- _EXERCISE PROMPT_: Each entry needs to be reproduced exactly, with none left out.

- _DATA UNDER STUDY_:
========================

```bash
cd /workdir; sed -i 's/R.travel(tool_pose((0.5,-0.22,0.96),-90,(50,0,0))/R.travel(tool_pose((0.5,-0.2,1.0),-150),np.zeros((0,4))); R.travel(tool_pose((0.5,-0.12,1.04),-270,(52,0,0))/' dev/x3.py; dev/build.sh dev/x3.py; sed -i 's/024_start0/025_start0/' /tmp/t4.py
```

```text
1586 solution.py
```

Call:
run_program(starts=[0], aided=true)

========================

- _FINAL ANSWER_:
```bash
cd /workdir; sed -i 's/R.travel(tool_pose((0.5,-0.22,0.96),-90,(50,0,0))/R.travel(tool_pose((0.5,-0.2,1.0),-150),np.zeros((0,4))); R.travel(tool_pose((0.5,-0.12,1.04),-270,(52,0,0))/' dev/x3.py; dev/build.sh dev/x3.py; sed -i 's/024_start0/025_start0/' /tmp/t4.py
```

```text
1586 solution.py
```

Call:
run_program(starts=[0], aided=true)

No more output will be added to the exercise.